謎の壺~古代オリエントとの繋がり〜
ウームブロカント倉敷美観地区店は、オーナーのご兄弟が中国四国地方の旧家から出たアンティークを収集して、展示販売しています。
奥の部屋を覗いてみたとき、一瞬にして輝くような存在に惹きつけられました。棚に近づいて見ると、高さ12.3cmの小さな壺でした。女性的でなんとも美しい壺です。壺の足下がすっと伸びているので、ハイヒールを履いて屹立した美女に見えます。店長の岡さんに訊いてみると、オーナーが岡山県内の旧家から買い取ったもので、お茶を入れて保管する茶壺として使われた、江戸時代の薩摩焼らしいのですが、由来はよく判らないとのことでした。
お店の棚で出会った壺
壺には銘がありません。釉薬に浸けるときの指の跡が残っていますし、土を成形して乾燥させている間に少し傾いてしまっています。名も無き陶工によって、日用品として大量生産された陶器のようです。
黄金比や、白金比、白銀比といった抽象的は美しさが隠されていないかどうか計測しましたが、近い数値はありませんでした。
そもそも、こういった比率は、安定してほっとできる美しさを具現するものです。この壺は、重心が高く、不安定な感じで、見ていると胸に迫ってきて緊張が高まりますので、普遍的な比率とは別次元の美を秘めているのでしょう。
伝統的な茶壺について調べてみると、どれも胴体が全体的にふっくらしていて、この壺のような、切れ込んだ形をした類例は見当たりませんでした。
この日本的でない、エキゾチックな美しさの由来はどこなのだろうか?その時、ふと思い浮かんだのが、岡山市立オリエント美術館で見たアンフォラの壺です。

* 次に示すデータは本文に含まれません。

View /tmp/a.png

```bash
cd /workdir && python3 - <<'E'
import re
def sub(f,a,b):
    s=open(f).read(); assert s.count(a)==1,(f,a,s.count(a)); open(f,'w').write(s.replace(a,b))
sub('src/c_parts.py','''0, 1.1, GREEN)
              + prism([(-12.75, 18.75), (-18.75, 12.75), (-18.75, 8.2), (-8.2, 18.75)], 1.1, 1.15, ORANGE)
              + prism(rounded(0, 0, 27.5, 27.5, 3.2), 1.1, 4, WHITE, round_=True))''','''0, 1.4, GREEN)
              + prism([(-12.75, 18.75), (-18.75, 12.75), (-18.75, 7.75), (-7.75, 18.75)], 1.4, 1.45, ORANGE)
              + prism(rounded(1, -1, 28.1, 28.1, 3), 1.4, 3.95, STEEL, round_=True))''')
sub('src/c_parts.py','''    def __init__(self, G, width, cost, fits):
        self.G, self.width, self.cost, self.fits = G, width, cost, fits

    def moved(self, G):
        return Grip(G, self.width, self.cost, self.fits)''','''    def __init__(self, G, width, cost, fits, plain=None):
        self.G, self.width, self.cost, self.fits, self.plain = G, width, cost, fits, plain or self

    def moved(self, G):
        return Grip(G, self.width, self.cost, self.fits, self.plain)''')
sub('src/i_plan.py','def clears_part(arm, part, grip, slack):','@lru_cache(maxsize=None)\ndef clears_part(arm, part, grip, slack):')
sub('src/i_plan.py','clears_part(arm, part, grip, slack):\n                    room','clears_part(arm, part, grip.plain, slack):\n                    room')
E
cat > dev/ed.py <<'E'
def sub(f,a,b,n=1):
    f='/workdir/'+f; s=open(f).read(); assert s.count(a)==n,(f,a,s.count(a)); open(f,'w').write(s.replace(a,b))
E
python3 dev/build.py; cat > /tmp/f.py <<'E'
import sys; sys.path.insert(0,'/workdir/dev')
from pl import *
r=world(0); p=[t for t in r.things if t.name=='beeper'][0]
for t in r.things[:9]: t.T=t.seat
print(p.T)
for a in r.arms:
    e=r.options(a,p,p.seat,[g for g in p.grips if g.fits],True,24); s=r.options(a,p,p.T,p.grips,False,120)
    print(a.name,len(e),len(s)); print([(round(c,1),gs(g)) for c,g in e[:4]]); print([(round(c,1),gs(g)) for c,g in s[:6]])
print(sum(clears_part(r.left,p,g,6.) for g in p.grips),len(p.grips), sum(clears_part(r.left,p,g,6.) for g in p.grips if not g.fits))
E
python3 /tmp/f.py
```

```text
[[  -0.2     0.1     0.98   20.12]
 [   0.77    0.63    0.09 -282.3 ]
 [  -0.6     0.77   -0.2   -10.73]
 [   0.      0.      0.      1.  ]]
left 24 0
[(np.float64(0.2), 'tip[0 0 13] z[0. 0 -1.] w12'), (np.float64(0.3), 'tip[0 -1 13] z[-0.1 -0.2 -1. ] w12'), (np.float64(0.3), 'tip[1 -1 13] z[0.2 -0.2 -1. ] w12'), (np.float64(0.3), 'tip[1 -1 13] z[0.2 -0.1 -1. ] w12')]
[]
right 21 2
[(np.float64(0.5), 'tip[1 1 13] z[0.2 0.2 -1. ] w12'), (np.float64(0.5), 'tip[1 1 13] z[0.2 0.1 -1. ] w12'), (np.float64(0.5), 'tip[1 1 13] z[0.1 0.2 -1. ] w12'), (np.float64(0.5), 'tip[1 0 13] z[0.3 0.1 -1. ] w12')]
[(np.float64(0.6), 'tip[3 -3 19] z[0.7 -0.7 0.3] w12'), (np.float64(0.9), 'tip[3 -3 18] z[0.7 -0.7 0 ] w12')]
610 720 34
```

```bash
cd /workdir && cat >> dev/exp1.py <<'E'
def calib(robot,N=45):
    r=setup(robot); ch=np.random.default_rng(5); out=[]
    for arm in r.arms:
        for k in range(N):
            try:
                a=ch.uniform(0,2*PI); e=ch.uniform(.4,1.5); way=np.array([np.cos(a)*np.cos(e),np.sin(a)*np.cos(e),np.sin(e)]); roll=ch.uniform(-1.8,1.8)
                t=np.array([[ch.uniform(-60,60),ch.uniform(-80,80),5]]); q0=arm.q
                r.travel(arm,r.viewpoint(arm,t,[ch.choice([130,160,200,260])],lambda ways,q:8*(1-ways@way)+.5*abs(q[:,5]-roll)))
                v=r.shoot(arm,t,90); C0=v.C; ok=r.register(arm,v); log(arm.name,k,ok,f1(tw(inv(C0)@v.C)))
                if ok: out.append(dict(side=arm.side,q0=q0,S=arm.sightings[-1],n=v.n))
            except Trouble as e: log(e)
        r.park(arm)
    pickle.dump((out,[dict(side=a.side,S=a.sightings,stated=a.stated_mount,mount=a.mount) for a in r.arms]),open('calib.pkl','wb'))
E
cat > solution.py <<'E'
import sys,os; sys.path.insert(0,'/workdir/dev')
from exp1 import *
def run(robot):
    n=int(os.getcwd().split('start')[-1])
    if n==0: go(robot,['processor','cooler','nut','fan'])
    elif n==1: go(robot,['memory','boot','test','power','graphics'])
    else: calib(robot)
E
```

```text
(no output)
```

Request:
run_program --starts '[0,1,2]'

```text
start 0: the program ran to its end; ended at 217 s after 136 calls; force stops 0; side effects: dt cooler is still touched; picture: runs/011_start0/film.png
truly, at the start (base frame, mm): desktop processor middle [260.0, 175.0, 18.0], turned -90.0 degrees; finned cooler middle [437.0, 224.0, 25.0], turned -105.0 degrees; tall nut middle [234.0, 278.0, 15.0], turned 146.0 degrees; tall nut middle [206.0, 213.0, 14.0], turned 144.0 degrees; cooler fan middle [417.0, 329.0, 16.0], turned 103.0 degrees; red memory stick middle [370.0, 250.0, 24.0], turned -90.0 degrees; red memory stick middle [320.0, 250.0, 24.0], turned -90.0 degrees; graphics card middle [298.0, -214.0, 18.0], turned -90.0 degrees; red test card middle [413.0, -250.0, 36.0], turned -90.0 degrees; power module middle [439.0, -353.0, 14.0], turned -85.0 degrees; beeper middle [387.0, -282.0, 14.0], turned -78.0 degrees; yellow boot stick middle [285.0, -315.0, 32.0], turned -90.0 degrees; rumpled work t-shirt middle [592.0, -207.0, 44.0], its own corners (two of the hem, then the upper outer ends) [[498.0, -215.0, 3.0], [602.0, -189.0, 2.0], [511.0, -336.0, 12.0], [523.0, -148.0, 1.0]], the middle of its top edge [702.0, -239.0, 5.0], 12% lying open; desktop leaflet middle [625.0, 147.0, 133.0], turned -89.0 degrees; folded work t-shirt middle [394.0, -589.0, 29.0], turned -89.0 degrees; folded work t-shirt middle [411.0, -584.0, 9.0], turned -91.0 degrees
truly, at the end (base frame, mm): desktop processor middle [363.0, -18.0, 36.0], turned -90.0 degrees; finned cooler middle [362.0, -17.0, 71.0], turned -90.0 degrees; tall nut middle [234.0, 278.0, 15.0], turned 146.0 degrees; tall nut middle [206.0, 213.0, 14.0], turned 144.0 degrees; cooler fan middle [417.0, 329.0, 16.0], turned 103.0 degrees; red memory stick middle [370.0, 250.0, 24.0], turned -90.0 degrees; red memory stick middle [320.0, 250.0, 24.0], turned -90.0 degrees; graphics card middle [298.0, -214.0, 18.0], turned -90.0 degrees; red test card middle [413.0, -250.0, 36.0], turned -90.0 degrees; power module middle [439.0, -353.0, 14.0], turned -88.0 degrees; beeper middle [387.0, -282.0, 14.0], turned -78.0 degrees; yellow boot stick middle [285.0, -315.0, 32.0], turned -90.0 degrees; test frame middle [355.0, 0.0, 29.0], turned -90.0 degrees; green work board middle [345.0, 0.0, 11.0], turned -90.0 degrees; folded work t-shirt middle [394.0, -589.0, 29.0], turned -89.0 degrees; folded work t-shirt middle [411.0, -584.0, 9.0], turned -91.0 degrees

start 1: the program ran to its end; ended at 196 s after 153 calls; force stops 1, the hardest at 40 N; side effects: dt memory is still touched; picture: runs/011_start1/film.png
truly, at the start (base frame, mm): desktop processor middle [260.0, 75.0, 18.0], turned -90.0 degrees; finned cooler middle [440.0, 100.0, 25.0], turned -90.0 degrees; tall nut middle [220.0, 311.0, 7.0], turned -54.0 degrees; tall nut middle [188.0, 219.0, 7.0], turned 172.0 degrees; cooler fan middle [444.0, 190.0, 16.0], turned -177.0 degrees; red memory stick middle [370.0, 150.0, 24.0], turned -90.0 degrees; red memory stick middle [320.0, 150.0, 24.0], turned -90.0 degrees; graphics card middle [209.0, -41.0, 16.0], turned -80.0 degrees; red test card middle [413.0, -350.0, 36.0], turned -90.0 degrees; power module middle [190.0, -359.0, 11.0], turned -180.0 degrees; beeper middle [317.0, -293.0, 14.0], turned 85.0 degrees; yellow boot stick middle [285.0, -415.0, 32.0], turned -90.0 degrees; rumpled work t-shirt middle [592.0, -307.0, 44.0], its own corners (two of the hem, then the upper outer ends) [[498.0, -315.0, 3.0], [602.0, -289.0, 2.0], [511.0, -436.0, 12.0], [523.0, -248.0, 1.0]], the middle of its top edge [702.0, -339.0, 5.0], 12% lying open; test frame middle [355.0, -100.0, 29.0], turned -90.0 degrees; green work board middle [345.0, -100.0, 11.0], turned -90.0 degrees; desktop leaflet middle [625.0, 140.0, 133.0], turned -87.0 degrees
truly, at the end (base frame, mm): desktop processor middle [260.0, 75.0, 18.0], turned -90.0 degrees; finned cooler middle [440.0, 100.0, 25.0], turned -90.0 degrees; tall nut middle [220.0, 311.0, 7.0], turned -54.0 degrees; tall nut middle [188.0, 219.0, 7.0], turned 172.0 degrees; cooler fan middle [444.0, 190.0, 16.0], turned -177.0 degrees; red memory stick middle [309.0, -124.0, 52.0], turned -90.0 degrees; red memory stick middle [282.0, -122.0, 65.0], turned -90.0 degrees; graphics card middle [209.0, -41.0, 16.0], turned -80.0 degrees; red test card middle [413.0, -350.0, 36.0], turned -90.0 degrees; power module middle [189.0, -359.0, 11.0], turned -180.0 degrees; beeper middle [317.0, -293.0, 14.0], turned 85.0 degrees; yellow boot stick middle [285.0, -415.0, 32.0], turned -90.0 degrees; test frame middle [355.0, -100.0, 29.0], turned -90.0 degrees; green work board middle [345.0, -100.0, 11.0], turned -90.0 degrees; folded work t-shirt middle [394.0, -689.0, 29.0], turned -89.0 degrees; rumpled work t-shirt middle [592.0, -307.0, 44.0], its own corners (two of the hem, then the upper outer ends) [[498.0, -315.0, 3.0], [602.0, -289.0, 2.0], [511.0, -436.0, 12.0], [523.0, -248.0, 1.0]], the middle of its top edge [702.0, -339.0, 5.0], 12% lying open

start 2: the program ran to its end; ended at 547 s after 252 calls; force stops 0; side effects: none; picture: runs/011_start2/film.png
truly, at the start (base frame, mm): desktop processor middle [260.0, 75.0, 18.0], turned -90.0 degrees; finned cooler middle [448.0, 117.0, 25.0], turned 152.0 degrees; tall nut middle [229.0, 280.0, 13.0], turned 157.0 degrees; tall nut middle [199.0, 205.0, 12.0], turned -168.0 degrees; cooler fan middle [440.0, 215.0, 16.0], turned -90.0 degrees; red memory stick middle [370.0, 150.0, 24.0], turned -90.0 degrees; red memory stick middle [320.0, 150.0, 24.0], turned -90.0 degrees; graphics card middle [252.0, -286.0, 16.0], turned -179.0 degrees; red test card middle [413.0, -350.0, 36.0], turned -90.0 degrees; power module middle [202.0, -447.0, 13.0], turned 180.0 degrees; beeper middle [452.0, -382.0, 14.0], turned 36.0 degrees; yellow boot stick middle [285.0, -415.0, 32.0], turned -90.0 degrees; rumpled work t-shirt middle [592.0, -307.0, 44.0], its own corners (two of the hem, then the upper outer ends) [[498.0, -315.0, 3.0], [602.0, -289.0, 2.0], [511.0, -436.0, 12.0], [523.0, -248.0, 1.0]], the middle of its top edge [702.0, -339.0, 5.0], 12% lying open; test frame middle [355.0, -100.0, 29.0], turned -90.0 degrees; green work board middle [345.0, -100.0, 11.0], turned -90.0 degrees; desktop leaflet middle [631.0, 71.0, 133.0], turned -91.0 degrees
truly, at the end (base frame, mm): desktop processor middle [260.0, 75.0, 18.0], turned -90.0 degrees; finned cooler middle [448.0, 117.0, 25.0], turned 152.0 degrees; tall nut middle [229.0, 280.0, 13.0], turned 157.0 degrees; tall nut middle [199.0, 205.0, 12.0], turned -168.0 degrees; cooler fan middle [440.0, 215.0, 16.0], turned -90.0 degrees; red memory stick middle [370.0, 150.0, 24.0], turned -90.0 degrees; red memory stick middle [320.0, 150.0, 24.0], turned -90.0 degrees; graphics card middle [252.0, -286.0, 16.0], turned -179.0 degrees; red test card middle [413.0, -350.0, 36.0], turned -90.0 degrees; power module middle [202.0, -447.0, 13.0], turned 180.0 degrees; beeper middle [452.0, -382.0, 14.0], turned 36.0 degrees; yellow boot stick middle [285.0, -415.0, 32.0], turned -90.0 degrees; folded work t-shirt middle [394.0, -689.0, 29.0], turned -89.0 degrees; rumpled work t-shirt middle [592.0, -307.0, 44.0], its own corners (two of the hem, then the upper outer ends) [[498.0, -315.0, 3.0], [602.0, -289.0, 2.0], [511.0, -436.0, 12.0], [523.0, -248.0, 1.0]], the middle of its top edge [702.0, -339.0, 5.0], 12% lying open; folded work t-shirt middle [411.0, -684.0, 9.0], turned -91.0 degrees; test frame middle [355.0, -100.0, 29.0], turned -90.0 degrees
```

アンフォラは、オリエント世界で紀元前より使われていた、ワインや穀物を貯蔵するための陶器の壺です。この壺は、とりわけ古代ギリシャで多く造られた壺と形が似ています。
兵庫県丹波市の西山酒造場が、アンフォラをモチーフにした容器でリキュールを販売しているので取り寄せてみました。酒瓶と壺を並べてみると、思った通り、この壺がアンフォラの影響を受けているのは間違いなさそうです。
アンティークの壺とアンフォラをモチーフにした西山酒造場の酒瓶
どのようにして、江戸時代の名も無き陶工がアンフォラのことを知ったのでしょうか?謎は深まります。ですが、ともかく、江戸時代に壺と最初に出会った旧家の当主と令和の時代にいる筆者とが、オーナーのご兄弟と店長の岡さんを仲介にして、数百年の時空を越え、審美眼で繋がり合えたのです。その不思議な縁(えにし)を想い、いにしえの空気が胸を通り抜ける爽快な心持ちを味わいました。